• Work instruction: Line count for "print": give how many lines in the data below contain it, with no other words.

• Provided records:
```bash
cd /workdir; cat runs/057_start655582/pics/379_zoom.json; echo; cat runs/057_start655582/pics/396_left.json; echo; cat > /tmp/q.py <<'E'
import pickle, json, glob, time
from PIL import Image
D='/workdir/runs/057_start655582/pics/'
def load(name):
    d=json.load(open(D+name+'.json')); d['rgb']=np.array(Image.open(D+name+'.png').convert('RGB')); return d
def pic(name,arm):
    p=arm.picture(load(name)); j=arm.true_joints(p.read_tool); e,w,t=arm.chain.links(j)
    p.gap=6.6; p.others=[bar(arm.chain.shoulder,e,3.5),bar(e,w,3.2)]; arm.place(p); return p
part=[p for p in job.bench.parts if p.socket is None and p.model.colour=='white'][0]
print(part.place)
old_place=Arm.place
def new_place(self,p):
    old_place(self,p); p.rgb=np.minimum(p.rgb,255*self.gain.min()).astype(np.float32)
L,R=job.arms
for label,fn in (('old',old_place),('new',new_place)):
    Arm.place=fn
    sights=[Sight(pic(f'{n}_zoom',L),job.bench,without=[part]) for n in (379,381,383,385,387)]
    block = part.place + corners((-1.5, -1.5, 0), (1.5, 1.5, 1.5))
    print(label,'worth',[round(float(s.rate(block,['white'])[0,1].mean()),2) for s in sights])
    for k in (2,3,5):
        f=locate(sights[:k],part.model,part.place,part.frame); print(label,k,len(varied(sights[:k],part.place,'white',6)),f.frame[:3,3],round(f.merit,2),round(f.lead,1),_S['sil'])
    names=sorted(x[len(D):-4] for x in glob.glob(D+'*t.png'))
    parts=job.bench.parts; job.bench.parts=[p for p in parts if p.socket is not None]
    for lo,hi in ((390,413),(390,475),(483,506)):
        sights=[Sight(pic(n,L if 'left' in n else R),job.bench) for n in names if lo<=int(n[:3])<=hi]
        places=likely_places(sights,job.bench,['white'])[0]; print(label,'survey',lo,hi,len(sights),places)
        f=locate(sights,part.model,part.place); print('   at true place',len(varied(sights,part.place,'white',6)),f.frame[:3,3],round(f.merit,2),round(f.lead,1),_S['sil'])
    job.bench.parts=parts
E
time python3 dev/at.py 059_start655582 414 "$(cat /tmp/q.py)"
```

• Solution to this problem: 5